Pay image Copyright © 2013 Joan Y. Edwards

Pay image Copyright © 2013 Joan Y. Edwards

“Make Character Pay an Arm, a Leg, and His First Child!” by Joan Y. Edwards

What is the cost of what your main character’s wants or needs? Make your main character pay an arm, a leg, and his first child for his goal. It has to cost him enough to make him do everything in his power to keep from paying the price. You have to make him squirm.

Picture Book

The witch twitched her head around and poked the polka-dotted princess on the forehead, “Princess, princess, so forlorn.

Give to me your true first-born child.”

Adult Fiction:

“How am I going to get to California from Charlotte? Are you kidding? Even a tank of gasoline costs an arm, a leg, and your first child.” John looked at his overalls with paint stains from his last paying job and hung his head low.

If there’s no cost, there’s no story.

Tell me your favorite stories, what the main character wanted and what it cost him?

When you’re writing a story, usually you give the main character 3 tries to get something or you give him three steps or levels to get there. In your mind, since we are all money-collectors, have the first try cost at least $50.00. The second, $100.00. And the third, $300.00.

So you don’t think in money, then it might cost him: embarrassment, betrayal, or abandonment. You say, these things wouldn’t hurt your character because he’s as tough as concrete highways or giant boulders. List 3 things he would wince at and hate, but would still be willing to do them to gain the reward, to win the battle, to get the job, etc.

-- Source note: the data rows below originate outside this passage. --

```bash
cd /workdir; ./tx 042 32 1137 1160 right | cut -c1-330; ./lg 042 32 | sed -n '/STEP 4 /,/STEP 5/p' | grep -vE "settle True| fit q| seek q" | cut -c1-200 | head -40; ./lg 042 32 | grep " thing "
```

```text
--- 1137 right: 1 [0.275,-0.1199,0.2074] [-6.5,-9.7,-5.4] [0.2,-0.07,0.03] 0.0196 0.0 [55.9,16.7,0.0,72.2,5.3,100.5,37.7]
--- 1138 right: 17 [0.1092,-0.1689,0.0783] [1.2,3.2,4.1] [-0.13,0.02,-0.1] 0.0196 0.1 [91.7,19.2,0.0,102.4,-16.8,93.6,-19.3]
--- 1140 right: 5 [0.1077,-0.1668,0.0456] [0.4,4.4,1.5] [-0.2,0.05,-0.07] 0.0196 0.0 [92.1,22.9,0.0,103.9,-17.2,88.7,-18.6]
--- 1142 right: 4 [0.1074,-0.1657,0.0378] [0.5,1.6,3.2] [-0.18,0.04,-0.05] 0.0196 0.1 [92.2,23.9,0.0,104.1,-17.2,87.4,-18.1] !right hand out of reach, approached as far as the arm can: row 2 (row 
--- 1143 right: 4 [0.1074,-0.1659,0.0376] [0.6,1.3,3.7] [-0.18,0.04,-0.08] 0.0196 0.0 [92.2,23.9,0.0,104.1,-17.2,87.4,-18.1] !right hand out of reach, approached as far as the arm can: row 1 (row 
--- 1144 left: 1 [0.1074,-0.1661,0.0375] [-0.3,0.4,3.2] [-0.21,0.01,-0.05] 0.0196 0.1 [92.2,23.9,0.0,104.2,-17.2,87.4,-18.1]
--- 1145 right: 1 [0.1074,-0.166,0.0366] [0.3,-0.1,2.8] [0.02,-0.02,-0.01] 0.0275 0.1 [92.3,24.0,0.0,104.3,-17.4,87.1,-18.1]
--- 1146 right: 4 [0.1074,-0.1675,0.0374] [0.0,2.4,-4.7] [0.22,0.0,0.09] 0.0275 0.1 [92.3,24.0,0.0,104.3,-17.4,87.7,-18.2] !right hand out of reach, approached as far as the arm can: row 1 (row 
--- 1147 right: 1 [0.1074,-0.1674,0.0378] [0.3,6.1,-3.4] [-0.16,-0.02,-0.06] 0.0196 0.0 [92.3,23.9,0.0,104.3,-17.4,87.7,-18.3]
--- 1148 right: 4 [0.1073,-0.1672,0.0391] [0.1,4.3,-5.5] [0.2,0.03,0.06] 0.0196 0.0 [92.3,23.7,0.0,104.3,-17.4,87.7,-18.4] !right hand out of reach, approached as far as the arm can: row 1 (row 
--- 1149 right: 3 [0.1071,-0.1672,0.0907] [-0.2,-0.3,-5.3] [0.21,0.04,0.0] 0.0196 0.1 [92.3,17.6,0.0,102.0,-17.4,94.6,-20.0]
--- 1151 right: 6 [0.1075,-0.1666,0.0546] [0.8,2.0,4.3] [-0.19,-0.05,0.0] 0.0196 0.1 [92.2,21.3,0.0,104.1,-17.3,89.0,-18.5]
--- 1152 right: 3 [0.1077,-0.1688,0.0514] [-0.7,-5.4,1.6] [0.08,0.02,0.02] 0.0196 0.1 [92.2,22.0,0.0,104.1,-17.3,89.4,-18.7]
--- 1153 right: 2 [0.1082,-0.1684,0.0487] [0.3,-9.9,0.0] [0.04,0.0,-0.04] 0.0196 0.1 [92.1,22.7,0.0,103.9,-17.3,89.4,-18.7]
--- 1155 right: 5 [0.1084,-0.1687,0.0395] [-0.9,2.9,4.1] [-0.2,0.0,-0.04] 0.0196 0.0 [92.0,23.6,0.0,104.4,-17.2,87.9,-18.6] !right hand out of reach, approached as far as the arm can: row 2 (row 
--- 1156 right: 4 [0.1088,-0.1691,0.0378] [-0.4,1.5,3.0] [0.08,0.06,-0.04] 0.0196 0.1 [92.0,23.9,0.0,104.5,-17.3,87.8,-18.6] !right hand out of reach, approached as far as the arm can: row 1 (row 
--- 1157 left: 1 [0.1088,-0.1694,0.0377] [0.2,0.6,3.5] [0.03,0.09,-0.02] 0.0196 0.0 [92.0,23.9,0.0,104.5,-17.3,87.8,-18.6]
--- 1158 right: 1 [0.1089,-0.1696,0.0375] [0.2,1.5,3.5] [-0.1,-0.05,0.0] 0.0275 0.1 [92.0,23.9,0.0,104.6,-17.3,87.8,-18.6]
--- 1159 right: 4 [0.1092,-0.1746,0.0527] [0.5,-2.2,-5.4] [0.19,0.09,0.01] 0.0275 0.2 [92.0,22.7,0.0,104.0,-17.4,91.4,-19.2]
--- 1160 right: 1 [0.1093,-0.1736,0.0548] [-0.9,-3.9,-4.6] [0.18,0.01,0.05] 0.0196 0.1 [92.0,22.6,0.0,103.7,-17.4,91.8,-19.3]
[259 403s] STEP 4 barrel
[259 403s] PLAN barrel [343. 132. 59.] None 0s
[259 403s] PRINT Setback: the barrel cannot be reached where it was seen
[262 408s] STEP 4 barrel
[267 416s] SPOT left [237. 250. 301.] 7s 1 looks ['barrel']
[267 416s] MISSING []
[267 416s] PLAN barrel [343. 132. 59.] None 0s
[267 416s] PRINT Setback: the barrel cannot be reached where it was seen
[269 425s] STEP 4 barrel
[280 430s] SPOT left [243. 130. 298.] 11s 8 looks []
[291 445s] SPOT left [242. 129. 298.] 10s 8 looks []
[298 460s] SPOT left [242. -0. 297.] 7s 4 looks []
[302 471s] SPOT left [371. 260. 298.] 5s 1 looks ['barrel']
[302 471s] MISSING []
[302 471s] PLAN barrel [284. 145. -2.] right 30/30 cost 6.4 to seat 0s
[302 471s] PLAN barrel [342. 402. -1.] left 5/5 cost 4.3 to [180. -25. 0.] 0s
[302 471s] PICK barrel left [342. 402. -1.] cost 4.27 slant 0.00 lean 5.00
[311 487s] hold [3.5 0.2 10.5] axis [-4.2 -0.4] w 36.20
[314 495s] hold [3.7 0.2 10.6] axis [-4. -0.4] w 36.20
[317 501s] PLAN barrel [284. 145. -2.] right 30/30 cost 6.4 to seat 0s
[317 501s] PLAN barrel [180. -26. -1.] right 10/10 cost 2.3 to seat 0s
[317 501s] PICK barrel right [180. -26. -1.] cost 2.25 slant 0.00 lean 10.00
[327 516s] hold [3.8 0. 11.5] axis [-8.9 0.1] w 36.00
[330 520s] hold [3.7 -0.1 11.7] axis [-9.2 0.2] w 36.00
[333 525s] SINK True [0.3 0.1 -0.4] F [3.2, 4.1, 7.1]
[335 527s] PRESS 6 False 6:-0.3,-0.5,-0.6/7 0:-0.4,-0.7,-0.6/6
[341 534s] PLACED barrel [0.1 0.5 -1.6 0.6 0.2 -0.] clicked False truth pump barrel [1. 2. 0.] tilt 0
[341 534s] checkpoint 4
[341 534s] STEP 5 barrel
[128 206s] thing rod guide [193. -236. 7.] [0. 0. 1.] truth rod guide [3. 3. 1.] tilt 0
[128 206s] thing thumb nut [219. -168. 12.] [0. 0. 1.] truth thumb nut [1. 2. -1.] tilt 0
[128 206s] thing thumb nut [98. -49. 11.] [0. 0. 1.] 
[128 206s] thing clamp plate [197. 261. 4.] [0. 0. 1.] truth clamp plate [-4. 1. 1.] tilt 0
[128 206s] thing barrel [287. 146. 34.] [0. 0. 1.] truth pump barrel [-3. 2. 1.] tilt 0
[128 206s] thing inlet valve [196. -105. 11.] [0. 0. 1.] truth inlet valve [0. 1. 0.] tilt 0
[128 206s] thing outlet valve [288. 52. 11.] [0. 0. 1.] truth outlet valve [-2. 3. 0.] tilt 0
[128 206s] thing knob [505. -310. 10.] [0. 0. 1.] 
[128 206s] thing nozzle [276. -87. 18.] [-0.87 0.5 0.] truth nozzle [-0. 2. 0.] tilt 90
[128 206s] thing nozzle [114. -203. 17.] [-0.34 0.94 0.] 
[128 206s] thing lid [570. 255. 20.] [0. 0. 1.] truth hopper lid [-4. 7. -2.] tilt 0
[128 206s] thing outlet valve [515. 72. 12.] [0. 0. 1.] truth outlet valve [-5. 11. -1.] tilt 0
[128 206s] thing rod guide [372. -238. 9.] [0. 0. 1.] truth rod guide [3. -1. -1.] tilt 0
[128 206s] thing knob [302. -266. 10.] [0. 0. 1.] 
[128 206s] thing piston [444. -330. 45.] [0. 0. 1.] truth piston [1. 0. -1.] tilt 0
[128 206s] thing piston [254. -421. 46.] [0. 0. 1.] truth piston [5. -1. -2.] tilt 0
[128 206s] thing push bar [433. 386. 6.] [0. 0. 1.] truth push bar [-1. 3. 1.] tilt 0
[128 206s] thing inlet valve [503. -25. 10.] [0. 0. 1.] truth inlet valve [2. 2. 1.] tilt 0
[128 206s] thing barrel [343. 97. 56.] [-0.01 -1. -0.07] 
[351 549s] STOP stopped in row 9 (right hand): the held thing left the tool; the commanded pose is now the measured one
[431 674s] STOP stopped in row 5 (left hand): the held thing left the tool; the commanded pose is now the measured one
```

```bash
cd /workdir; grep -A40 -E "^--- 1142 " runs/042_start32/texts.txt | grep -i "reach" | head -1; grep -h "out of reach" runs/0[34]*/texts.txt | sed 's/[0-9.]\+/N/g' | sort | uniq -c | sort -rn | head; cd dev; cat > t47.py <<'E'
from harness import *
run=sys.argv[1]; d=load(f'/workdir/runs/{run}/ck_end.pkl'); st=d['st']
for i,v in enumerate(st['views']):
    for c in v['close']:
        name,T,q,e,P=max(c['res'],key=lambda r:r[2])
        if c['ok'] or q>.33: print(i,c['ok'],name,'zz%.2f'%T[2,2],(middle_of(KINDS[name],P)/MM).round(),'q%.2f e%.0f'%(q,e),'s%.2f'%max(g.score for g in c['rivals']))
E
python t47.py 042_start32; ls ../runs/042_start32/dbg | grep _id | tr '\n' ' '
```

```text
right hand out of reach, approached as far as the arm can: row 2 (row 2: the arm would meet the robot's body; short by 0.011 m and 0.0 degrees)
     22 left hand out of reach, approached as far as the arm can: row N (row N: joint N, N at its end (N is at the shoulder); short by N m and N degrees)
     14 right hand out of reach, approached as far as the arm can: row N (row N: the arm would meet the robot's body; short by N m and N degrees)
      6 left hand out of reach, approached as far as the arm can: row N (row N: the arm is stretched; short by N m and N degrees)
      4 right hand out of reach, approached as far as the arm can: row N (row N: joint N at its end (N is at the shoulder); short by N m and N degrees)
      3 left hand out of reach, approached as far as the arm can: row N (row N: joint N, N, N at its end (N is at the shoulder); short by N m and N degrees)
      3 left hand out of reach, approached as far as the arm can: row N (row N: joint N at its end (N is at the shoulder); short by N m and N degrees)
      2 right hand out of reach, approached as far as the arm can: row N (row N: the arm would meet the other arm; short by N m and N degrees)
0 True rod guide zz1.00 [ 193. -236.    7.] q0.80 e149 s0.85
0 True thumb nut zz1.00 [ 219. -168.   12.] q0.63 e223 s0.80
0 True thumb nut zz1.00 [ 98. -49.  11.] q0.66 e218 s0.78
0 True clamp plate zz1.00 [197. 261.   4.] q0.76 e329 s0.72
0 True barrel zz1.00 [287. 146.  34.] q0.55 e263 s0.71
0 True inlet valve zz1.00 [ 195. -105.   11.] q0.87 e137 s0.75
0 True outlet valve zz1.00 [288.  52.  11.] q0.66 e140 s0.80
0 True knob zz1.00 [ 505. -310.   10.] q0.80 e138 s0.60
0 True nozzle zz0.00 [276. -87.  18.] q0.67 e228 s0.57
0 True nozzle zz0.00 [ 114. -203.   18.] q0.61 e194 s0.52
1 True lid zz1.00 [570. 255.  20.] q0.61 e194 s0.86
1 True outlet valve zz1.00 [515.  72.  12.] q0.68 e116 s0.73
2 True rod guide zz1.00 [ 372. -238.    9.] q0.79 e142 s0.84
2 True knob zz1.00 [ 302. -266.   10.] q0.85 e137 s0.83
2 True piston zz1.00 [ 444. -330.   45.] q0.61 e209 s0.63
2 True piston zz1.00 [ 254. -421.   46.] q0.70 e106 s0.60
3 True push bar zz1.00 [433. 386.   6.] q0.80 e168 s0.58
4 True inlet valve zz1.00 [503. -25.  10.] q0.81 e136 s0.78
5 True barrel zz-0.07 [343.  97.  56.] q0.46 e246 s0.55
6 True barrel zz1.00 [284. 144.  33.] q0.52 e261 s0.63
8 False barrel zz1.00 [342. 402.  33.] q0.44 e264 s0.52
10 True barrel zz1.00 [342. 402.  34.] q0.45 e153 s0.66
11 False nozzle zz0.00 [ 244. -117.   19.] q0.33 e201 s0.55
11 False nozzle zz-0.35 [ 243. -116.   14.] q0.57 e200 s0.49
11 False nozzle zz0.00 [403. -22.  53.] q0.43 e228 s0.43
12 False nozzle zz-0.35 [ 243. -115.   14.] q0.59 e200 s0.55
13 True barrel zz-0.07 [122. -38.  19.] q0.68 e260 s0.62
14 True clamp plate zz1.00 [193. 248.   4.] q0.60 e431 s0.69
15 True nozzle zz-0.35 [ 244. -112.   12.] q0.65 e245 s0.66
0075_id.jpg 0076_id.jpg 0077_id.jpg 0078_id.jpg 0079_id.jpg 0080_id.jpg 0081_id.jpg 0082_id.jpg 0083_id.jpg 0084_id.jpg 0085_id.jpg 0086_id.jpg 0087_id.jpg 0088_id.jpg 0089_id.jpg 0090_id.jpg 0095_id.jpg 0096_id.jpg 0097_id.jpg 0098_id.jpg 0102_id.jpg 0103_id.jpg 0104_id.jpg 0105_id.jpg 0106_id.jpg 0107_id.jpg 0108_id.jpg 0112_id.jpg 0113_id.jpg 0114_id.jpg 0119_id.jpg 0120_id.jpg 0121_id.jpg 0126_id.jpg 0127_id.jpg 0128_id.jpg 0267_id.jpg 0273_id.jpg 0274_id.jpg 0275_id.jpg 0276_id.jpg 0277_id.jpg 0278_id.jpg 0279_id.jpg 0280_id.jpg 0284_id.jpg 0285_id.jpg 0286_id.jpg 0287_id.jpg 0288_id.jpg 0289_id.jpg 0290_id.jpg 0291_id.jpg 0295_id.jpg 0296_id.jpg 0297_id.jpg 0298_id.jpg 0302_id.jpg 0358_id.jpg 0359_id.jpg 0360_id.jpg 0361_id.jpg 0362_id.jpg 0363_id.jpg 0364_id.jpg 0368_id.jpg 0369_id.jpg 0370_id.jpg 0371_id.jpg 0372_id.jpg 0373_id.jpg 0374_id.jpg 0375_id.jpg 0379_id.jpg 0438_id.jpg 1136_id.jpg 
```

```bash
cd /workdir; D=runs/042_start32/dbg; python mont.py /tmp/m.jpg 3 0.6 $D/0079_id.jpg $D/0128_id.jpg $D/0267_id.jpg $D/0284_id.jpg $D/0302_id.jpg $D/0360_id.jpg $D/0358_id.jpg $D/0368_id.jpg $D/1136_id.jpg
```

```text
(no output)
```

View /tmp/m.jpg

If your character really wants or needs something, he will do whatever it costs. What obstacles will make your character scared? Tense? Angry? Your character will do anything to get his goal. He will put himself in danger of death to get it. In some cases, he will give up an arm, a leg, or a first-born child to get it.

Up the cost of what your character wants. If he’s willing to pay $500.00, make it cost him double. If he’s totally sure of himself and brags a lot, triple the cost. Make him jump through hoops he’s never even heard of before you created them for him.

Thank you for reading my blog. Please leave a note. You are the happy ending to my story each day.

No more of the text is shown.